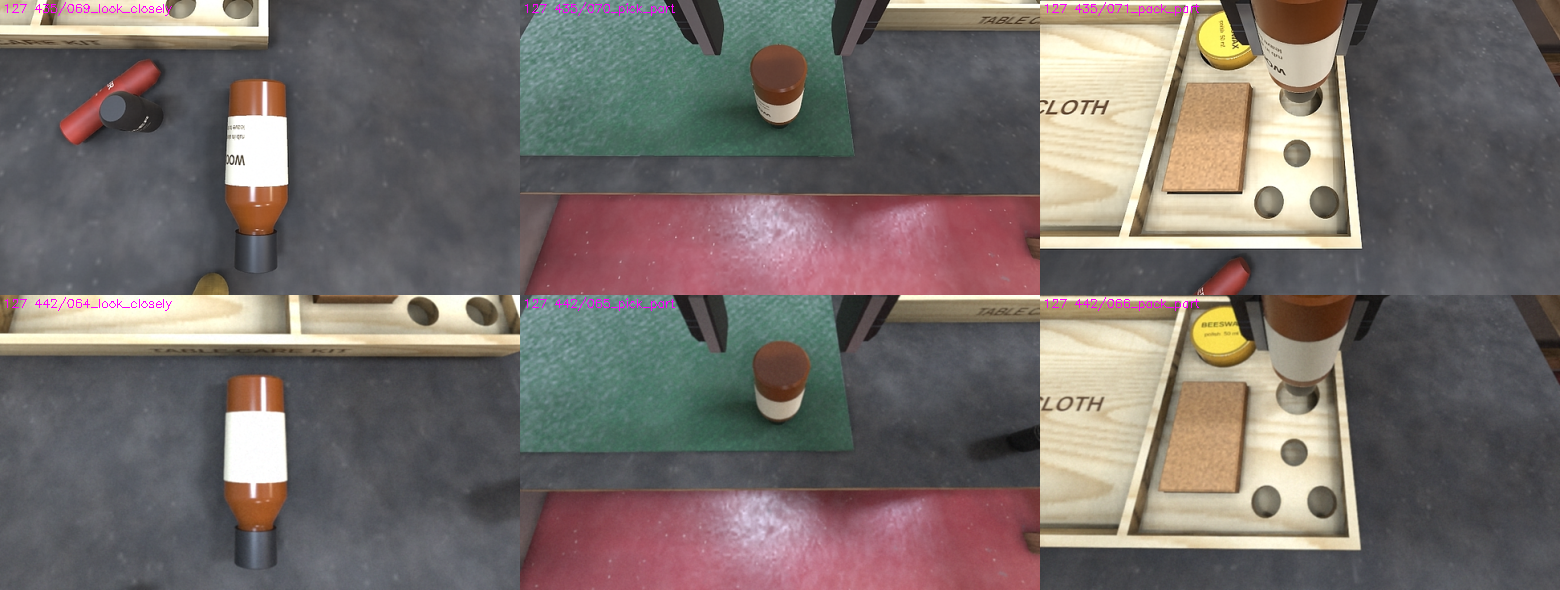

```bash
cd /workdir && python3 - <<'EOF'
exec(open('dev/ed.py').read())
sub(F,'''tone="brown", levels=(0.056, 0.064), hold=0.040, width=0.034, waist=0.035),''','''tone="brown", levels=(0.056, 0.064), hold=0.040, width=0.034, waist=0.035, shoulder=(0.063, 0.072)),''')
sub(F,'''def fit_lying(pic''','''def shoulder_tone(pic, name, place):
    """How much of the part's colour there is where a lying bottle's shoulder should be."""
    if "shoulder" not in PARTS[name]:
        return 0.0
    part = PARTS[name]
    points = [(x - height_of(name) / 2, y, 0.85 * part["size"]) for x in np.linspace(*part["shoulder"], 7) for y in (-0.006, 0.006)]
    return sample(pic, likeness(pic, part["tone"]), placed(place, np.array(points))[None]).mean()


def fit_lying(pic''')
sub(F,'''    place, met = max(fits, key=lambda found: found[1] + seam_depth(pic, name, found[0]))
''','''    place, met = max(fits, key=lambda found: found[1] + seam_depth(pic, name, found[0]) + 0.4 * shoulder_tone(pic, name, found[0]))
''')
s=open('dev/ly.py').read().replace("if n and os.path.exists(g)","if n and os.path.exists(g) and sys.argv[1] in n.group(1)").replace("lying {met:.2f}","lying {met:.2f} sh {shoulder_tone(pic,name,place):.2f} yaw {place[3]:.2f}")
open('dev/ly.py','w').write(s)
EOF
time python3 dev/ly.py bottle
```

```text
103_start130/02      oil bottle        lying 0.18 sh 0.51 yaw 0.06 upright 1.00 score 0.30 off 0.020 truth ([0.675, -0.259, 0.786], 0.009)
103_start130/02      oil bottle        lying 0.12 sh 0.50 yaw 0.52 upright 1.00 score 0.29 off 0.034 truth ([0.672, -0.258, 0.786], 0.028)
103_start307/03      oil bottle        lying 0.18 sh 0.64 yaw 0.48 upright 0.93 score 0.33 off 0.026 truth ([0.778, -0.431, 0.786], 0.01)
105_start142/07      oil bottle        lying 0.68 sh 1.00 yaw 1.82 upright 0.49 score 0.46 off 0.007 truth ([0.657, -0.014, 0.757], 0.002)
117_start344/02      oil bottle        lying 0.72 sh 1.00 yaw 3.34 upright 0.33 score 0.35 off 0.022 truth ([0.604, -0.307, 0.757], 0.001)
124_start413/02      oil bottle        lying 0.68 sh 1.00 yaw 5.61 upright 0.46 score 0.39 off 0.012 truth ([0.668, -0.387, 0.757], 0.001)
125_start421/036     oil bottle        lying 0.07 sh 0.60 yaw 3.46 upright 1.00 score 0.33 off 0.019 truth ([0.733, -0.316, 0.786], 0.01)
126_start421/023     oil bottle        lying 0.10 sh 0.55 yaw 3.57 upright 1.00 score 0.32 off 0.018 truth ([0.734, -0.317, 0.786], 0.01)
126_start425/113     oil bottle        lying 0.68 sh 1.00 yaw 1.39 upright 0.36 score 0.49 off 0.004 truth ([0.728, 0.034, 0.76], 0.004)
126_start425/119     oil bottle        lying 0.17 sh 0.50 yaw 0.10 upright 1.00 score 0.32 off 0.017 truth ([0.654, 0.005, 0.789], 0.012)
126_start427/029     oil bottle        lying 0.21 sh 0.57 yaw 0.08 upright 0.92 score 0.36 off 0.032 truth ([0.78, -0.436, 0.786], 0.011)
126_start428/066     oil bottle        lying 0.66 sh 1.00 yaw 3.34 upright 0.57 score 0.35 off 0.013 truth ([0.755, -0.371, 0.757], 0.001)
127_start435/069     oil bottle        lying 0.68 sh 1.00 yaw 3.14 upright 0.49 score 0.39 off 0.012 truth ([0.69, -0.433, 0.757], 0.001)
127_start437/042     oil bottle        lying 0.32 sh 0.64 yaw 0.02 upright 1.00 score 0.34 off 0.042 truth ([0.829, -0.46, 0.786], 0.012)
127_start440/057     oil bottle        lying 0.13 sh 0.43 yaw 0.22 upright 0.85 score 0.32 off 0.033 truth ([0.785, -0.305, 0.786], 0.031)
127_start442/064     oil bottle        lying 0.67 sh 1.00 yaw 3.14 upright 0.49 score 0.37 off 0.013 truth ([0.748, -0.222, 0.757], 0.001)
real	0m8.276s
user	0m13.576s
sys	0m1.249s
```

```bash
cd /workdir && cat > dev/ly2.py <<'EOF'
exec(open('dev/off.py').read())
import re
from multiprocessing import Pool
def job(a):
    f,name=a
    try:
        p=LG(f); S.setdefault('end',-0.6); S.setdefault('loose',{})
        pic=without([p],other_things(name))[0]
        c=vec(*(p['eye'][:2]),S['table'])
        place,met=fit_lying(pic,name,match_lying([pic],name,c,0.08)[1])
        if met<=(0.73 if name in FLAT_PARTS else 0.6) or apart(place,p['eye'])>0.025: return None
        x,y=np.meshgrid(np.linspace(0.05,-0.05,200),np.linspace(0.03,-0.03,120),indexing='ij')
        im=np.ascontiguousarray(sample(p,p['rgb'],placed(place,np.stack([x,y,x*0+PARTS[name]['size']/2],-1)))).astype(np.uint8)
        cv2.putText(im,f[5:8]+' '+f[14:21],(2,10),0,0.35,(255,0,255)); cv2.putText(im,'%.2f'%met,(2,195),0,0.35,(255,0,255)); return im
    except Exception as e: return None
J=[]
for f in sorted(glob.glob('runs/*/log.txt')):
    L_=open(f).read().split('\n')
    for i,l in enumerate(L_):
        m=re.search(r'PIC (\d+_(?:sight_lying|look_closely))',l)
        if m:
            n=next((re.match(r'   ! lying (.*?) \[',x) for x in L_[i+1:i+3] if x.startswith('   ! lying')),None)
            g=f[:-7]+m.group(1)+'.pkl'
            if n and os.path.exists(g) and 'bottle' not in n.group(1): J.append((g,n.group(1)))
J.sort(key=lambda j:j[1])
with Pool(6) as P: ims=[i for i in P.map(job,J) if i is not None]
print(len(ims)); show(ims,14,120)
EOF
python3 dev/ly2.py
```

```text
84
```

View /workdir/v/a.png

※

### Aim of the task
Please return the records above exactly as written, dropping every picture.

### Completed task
```bash
cd /workdir && python3 - <<'EOF'
exec(open('dev/ed.py').read())
sub(F,'''tone="brown", levels=(0.056, 0.064), hold=0.040, width=0.034, waist=0.035),''','''tone="brown", levels=(0.056, 0.064), hold=0.040, width=0.034, waist=0.035, shoulder=(0.063, 0.072)),''')
sub(F,'''def fit_lying(pic''','''def shoulder_tone(pic, name, place):
    """How much of the part's colour there is where a lying bottle's shoulder should be."""
    if "shoulder" not in PARTS[name]:
        return 0.0
    part = PARTS[name]
    points = [(x - height_of(name) / 2, y, 0.85 * part["size"]) for x in np.linspace(*part["shoulder"], 7) for y in (-0.006, 0.006)]
    return sample(pic, likeness(pic, part["tone"]), placed(place, np.array(points))[None]).mean()


def fit_lying(pic''')
sub(F,'''    place, met = max(fits, key=lambda found: found[1] + seam_depth(pic, name, found[0]))
''','''    place, met = max(fits, key=lambda found: found[1] + seam_depth(pic, name, found[0]) + 0.4 * shoulder_tone(pic, name, found[0]))
''')
s=open('dev/ly.py').read().replace("if n and os.path.exists(g)","if n and os.path.exists(g) and sys.argv[1] in n.group(1)").replace("lying {met:.2f}","lying {met:.2f} sh {shoulder_tone(pic,name,place):.2f} yaw {place[3]:.2f}")
open('dev/ly.py','w').write(s)
EOF
time python3 dev/ly.py bottle
```

```text
103_start130/02      oil bottle        lying 0.18 sh 0.51 yaw 0.06 upright 1.00 score 0.30 off 0.020 truth ([0.675, -0.259, 0.786], 0.009)
103_start130/02      oil bottle        lying 0.12 sh 0.50 yaw 0.52 upright 1.00 score 0.29 off 0.034 truth ([0.672, -0.258, 0.786], 0.028)
103_start307/03      oil bottle        lying 0.18 sh 0.64 yaw 0.48 upright 0.93 score 0.33 off 0.026 truth ([0.778, -0.431, 0.786], 0.01)
105_start142/07      oil bottle        lying 0.68 sh 1.00 yaw 1.82 upright 0.49 score 0.46 off 0.007 truth ([0.657, -0.014, 0.757], 0.002)
117_start344/02      oil bottle        lying 0.72 sh 1.00 yaw 3.34 upright 0.33 score 0.35 off 0.022 truth ([0.604, -0.307, 0.757], 0.001)
124_start413/02      oil bottle        lying 0.68 sh 1.00 yaw 5.61 upright 0.46 score 0.39 off 0.012 truth ([0.668, -0.387, 0.757], 0.001)
125_start421/036     oil bottle        lying 0.07 sh 0.60 yaw 3.46 upright 1.00 score 0.33 off 0.019 truth ([0.733, -0.316, 0.786], 0.01)
126_start421/023     oil bottle        lying 0.10 sh 0.55 yaw 3.57 upright 1.00 score 0.32 off 0.018 truth ([0.734, -0.317, 0.786], 0.01)
126_start425/113     oil bottle        lying 0.68 sh 1.00 yaw 1.39 upright 0.36 score 0.49 off 0.004 truth ([0.728, 0.034, 0.76], 0.004)
126_start425/119     oil bottle        lying 0.17 sh 0.50 yaw 0.10 upright 1.00 score 0.32 off 0.017 truth ([0.654, 0.005, 0.789], 0.012)
126_start427/029     oil bottle        lying 0.21 sh 0.57 yaw 0.08 upright 0.92 score 0.36 off 0.032 truth ([0.78, -0.436, 0.786], 0.011)
126_start428/066     oil bottle        lying 0.66 sh 1.00 yaw 3.34 upright 0.57 score 0.35 off 0.013 truth ([0.755, -0.371, 0.757], 0.001)
127_start435/069     oil bottle        lying 0.68 sh 1.00 yaw 3.14 upright 0.49 score 0.39 off 0.012 truth ([0.69, -0.433, 0.757], 0.001)
127_start437/042     oil bottle        lying 0.32 sh 0.64 yaw 0.02 upright 1.00 score 0.34 off 0.042 truth ([0.829, -0.46, 0.786], 0.012)
127_start440/057     oil bottle        lying 0.13 sh 0.43 yaw 0.22 upright 0.85 score 0.32 off 0.033 truth ([0.785, -0.305, 0.786], 0.031)
127_start442/064     oil bottle        lying 0.67 sh 1.00 yaw 3.14 upright 0.49 score 0.37 off 0.013 truth ([0.748, -0.222, 0.757], 0.001)
real	0m8.276s
user	0m13.576s
sys	0m1.249s
```

```bash
cd /workdir && cat > dev/ly2.py <<'EOF'
exec(open('dev/off.py').read())
import re
from multiprocessing import Pool
def job(a):
    f,name=a
    try:
        p=LG(f); S.setdefault('end',-0.6); S.setdefault('loose',{})
        pic=without([p],other_things(name))[0]
        c=vec(*(p['eye'][:2]),S['table'])
        place,met=fit_lying(pic,name,match_lying([pic],name,c,0.08)[1])
        if met<=(0.73 if name in FLAT_PARTS else 0.6) or apart(place,p['eye'])>0.025: return None
        x,y=np.meshgrid(np.linspace(0.05,-0.05,200),np.linspace(0.03,-0.03,120),indexing='ij')
        im=np.ascontiguousarray(sample(p,p['rgb'],placed(place,np.stack([x,y,x*0+PARTS[name]['size']/2],-1)))).astype(np.uint8)
        cv2.putText(im,f[5:8]+' '+f[14:21],(2,10),0,0.35,(255,0,255)); cv2.putText(im,'%.2f'%met,(2,195),0,0.35,(255,0,255)); return im
    except Exception as e: return None
J=[]
for f in sorted(glob.glob('runs/*/log.txt')):
    L_=open(f).read().split('\n')
    for i,l in enumerate(L_):
        m=re.search(r'PIC (\d+_(?:sight_lying|look_closely))',l)
        if m:
            n=next((re.match(r'   ! lying (.*?) \[',x) for x in L_[i+1:i+3] if x.startswith('   ! lying')),None)
            g=f[:-7]+m.group(1)+'.pkl'
            if n and os.path.exists(g) and 'bottle' not in n.group(1): J.append((g,n.group(1)))
J.sort(key=lambda j:j[1])
with Pool(6) as P: ims=[i for i in P.map(job,J) if i is not None]
print(len(ims)); show(ims,14,120)
EOF
python3 dev/ly2.py
```

```text
84
```

View /workdir/v/a.png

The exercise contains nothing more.